Sosyal olanın dışlanması
Hepimizin bildiği ve toplantılarda söylendiği gibi Türkiye’deki “sosyal demokrasi” işçi hareketine dayanmamaktadır.Ecevit’in çıkışlarında gerçekleştirdiği ulusalcı/halkçı popüler tarz dışında hiç bir sol yaklaşım işçi ve yoksul kitlelerden oy alamamış, orta sınıf-aydın hareketi olarak kalmıştır. Fakat söylendiği gibi eğer bir yenilenme ve solun yeniden tanımlanması ihtiyacı içinde isek bu tam da eksik olunan zeminde yani “sosyal” olanda gerçekleşmeyecek midir ?.Solun hem “liberal” ve “milliyetçi” olandan kendisini ayırt etmede hem de gerek kendi içindeki birliğinin, ama daha da önemlisi işçi ve yoksul kitlelerle birlikteliğinin zemini sosyal yani sınıfsal olan değil midir? Siyasetin hemen tamamen dini ve etnik kimlikler temelinde yapıldığı ve bir kardeş kavgasına sürüklenen Türkiye’de tek bir etnik-dini kimliğin dayatılmayacağı “ulus”‘un demokratik yeniden kuruluşunda asıl çimento “sosyal” olan olmayacak mıdır?

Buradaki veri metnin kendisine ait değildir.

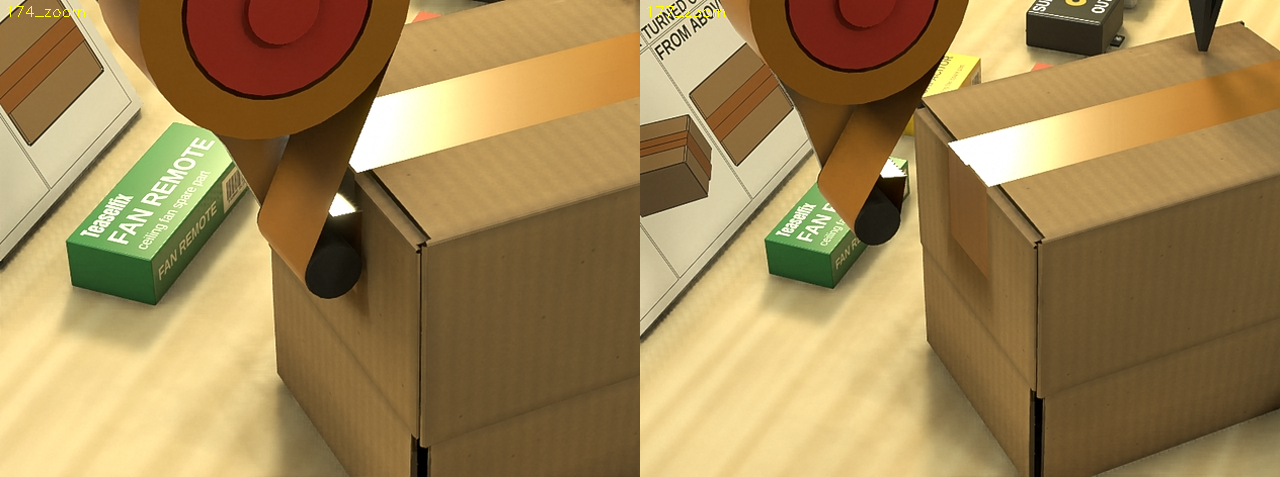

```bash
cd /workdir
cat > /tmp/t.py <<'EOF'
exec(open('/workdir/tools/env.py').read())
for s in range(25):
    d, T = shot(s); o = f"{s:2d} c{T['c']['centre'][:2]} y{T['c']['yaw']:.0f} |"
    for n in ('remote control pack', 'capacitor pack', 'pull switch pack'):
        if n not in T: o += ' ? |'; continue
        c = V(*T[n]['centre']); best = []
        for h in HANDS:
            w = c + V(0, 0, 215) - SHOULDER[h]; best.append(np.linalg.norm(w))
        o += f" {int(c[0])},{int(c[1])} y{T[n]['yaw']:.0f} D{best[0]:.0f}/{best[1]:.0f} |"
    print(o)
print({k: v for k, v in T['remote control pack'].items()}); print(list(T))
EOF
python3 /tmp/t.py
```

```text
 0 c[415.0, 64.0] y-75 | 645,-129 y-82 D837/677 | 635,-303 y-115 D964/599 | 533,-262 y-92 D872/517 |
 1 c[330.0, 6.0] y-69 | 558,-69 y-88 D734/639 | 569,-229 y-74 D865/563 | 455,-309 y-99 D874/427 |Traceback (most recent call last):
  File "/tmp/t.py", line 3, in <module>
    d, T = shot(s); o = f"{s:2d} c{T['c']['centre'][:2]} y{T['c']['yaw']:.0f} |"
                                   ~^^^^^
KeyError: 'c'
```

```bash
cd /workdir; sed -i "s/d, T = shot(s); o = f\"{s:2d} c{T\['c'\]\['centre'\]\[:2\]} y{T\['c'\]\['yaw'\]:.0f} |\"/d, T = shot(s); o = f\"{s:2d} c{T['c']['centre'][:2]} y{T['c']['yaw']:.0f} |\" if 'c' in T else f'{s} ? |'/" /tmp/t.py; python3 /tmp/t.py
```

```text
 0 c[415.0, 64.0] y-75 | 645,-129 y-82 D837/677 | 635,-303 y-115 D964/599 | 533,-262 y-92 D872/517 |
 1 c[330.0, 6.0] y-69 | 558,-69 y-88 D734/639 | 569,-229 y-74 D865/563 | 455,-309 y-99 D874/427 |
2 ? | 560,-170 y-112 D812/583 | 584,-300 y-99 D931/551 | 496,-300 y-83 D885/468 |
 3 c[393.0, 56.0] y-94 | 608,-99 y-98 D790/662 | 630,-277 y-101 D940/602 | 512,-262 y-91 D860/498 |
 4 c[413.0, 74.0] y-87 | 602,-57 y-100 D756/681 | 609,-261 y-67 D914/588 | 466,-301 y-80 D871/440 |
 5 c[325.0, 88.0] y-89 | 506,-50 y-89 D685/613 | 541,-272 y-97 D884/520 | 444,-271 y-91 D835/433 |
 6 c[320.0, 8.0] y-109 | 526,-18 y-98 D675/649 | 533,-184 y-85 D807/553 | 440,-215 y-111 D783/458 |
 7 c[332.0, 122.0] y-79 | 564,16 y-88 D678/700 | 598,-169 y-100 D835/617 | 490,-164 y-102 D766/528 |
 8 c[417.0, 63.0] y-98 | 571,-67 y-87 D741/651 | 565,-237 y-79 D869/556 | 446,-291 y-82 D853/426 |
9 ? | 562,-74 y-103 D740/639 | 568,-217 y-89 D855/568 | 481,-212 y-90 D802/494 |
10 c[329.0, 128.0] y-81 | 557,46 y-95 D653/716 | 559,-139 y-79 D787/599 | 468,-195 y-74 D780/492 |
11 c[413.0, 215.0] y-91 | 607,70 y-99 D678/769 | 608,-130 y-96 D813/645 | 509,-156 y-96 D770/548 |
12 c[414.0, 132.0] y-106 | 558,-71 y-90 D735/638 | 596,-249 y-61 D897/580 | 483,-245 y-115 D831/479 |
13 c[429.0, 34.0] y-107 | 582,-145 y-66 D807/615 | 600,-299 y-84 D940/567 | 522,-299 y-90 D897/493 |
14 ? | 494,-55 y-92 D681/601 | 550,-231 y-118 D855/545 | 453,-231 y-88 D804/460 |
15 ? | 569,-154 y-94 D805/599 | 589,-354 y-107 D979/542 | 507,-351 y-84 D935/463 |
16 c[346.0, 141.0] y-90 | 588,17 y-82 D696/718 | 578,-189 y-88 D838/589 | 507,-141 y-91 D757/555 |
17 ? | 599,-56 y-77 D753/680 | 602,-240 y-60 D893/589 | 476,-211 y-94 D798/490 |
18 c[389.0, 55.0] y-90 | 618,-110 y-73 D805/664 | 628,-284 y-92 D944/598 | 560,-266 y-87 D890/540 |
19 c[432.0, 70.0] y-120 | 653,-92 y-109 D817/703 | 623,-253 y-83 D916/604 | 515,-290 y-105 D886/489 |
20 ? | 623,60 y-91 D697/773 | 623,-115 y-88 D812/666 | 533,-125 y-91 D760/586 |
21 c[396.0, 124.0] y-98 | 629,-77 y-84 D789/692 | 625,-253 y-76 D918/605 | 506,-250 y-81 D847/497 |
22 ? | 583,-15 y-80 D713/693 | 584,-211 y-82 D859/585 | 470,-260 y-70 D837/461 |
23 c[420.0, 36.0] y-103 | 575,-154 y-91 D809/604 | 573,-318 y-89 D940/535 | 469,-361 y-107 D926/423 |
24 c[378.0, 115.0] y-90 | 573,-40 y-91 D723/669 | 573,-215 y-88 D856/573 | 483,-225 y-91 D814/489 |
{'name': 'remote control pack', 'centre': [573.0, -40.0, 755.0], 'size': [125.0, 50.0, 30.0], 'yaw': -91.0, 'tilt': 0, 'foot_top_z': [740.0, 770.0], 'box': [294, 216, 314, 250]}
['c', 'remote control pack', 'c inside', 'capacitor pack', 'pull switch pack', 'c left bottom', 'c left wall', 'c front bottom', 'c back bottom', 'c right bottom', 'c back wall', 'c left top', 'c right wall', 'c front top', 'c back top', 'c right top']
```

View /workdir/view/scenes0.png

Yani aslında sınıf zeminindeki mücadele ortaklığı aynı zamanda “ortak bir vatan” oluşturma mücadelesine en büyük katkı değil midir?
Yoksulların yüreğini titretmeyen bir çağrı
Bir işçi örgütü olarak DİSK, “sağ”-“sol” ayırmadan tüm işçi ve emekçi örgütlerine bir çağrı yapabilir ve gelenlerle bir siyaset arayışına girebilirdi. Bu arayışın çerçevesi herhalde emek ve demokrasi olur ve bu işçi emekçi kitlelerinin bağımsız bir siyasal güç oluşturma yönünde işlerini kolaylaştırırdı. DİSK bunu yapmadı. DİSK in çağrısı her sınıftan “sol” a oldu. Sınıfsal-sosyal olandan kopuk olarak oluşturulacak bu “sol” siyaset yaklaşımının ise belki siyasette AKP tıkanıklığını dengelemek isteyen güçlerin işlerini “kolaylaştırabileceği” tahmin edilebilir. Ama bu girişimin bunu başarması da zordur. Çünkü bu yaklaşımla AKP’yi destekleyen ezilen kitlelerin “yüreklerini titreştirecek” bir sese sahip olunması zor görülmektedir.